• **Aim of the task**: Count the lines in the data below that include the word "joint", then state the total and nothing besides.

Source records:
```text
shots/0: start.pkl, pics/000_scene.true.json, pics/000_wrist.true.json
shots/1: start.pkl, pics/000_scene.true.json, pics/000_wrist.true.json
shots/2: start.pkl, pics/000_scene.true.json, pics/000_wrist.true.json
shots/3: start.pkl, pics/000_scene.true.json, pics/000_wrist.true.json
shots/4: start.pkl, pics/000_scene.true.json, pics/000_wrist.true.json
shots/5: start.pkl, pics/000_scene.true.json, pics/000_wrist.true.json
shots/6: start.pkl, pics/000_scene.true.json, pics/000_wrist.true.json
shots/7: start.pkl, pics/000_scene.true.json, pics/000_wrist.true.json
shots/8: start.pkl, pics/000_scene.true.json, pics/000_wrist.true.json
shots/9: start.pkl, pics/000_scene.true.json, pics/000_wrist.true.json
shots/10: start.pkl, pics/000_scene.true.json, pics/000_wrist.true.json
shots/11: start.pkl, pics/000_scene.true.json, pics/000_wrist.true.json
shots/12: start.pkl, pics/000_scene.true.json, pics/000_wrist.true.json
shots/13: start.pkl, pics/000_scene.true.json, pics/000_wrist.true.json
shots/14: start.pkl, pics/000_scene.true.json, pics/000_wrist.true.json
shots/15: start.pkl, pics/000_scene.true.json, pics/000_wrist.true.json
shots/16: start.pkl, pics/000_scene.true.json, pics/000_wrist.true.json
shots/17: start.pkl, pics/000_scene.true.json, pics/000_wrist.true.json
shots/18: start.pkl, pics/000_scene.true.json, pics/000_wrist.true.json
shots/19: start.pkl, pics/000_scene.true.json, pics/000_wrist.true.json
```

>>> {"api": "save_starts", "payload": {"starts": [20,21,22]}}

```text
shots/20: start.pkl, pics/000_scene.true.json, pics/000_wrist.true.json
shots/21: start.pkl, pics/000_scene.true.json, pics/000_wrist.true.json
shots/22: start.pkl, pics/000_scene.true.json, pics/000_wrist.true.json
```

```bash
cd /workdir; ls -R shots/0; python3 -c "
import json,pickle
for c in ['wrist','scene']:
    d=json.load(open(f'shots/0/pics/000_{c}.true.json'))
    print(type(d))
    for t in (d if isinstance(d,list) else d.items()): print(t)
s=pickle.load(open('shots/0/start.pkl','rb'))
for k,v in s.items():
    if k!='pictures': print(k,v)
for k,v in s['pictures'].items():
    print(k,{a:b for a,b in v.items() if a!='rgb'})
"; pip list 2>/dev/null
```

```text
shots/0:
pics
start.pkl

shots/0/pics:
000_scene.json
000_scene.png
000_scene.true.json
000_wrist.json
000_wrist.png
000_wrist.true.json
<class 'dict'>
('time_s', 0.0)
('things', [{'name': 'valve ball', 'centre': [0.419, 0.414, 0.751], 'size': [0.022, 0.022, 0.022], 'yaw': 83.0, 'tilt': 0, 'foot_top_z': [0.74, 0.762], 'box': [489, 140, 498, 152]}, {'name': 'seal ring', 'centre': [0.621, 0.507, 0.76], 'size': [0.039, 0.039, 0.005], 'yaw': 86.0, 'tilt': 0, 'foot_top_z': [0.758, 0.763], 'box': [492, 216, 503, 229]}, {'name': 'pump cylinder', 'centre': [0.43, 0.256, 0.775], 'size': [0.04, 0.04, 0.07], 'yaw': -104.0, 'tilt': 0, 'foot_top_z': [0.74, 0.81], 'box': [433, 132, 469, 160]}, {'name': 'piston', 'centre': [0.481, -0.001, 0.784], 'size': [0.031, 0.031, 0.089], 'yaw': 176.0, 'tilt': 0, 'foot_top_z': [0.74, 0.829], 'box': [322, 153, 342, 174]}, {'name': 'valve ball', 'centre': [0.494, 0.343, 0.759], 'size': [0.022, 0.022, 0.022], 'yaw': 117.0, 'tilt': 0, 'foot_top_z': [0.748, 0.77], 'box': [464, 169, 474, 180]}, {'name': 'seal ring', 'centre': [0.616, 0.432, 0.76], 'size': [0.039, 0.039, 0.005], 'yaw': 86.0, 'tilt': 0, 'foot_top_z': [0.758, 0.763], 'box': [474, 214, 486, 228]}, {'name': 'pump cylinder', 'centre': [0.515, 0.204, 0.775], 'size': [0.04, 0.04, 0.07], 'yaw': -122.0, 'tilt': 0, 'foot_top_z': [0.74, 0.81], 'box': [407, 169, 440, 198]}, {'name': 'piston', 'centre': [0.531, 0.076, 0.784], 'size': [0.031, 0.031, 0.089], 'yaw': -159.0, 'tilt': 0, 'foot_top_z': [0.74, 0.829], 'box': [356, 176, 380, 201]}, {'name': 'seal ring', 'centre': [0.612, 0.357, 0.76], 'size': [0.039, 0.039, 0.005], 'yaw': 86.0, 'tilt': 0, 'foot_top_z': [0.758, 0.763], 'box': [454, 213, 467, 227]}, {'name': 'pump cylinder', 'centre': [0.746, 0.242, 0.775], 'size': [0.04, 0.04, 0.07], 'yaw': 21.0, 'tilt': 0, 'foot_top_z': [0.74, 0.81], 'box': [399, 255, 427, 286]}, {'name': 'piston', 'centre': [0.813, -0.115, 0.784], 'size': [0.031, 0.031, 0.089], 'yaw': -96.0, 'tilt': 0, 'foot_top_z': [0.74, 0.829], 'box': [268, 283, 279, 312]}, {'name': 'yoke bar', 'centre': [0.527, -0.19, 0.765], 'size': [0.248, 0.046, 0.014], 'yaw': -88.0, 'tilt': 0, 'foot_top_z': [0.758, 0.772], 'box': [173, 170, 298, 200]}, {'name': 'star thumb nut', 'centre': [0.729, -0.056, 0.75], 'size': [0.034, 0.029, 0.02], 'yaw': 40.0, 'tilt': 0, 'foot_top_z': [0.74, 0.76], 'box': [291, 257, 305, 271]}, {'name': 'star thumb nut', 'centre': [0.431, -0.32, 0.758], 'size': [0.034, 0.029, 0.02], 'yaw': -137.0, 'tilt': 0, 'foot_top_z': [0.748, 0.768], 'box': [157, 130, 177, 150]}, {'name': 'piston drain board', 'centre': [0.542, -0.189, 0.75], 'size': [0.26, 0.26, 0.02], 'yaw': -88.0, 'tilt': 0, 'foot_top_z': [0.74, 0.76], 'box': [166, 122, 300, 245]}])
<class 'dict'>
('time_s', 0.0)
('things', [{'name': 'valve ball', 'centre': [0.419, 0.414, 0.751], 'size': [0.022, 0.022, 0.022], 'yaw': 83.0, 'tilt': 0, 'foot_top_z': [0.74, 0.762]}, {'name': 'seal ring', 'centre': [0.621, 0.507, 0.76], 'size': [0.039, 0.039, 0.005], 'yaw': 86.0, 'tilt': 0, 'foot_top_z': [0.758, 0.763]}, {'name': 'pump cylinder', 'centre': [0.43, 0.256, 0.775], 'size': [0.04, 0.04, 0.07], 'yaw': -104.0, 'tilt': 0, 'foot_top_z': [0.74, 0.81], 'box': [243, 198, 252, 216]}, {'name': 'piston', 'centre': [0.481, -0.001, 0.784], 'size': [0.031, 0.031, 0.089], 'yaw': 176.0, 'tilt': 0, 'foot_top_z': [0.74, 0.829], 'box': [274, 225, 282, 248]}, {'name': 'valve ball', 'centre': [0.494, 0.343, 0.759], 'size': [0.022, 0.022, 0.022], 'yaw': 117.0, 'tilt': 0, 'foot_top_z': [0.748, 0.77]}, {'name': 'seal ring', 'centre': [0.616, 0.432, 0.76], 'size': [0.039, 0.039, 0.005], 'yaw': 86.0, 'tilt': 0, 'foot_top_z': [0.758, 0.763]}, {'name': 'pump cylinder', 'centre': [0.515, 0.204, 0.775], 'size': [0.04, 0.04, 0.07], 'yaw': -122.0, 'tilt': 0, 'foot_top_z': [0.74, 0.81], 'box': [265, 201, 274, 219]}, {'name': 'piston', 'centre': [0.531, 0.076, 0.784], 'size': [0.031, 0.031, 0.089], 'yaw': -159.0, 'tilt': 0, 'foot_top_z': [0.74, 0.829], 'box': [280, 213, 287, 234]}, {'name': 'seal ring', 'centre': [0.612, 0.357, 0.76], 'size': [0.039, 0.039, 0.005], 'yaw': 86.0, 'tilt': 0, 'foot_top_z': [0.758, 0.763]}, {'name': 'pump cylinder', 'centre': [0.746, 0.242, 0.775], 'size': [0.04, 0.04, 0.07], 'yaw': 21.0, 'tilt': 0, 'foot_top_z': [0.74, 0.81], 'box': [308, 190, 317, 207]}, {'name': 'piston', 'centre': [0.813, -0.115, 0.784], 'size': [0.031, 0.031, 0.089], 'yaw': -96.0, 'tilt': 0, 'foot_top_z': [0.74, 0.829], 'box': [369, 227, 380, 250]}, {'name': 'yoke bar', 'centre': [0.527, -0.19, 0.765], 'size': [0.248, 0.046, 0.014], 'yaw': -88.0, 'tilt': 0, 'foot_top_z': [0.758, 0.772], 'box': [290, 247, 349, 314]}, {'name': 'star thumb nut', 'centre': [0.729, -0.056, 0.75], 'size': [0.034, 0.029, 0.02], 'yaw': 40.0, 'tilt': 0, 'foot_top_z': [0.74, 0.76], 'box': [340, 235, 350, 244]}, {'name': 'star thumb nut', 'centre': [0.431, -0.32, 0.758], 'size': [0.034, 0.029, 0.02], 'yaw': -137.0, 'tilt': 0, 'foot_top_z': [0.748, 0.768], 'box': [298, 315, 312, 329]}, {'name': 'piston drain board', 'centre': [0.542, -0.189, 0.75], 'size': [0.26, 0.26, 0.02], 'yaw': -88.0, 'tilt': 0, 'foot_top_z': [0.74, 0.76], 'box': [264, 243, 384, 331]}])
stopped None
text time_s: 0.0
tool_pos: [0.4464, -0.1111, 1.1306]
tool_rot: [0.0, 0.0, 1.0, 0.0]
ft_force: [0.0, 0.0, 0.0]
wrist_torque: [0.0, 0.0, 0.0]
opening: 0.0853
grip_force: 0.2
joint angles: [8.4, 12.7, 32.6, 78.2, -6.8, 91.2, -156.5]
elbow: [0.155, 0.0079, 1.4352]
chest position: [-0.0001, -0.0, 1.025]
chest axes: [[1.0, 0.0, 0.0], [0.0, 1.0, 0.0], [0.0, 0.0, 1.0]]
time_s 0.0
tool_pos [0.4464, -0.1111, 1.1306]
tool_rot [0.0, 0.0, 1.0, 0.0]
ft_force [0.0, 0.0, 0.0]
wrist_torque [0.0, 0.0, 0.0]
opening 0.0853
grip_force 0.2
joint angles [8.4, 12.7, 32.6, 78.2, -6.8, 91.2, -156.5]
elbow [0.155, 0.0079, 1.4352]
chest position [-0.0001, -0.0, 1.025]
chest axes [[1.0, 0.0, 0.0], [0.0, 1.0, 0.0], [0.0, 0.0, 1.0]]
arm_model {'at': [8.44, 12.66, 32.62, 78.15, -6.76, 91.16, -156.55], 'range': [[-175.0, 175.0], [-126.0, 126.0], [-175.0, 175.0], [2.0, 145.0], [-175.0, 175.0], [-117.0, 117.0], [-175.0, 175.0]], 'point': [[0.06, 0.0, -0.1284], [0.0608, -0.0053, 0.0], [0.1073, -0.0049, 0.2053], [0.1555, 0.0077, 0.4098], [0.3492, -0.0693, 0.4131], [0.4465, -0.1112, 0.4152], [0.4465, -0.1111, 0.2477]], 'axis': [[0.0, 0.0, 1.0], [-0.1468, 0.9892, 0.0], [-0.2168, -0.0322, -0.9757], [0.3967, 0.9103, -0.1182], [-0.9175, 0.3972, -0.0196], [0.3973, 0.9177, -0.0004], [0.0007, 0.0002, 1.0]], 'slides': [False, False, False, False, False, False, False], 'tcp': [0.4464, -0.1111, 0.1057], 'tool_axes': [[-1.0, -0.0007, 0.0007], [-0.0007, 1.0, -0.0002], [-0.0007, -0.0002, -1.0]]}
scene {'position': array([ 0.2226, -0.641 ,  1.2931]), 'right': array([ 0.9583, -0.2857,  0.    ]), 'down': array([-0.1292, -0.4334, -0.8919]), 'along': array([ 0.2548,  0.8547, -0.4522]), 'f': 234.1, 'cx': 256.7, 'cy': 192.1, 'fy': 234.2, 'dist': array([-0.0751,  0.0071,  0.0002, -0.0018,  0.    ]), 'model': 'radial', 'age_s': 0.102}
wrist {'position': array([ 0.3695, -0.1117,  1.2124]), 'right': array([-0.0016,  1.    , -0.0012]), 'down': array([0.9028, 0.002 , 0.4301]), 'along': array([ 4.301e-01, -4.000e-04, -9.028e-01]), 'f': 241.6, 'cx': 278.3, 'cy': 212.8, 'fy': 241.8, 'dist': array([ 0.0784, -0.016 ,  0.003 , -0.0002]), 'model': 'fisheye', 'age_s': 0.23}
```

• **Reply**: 2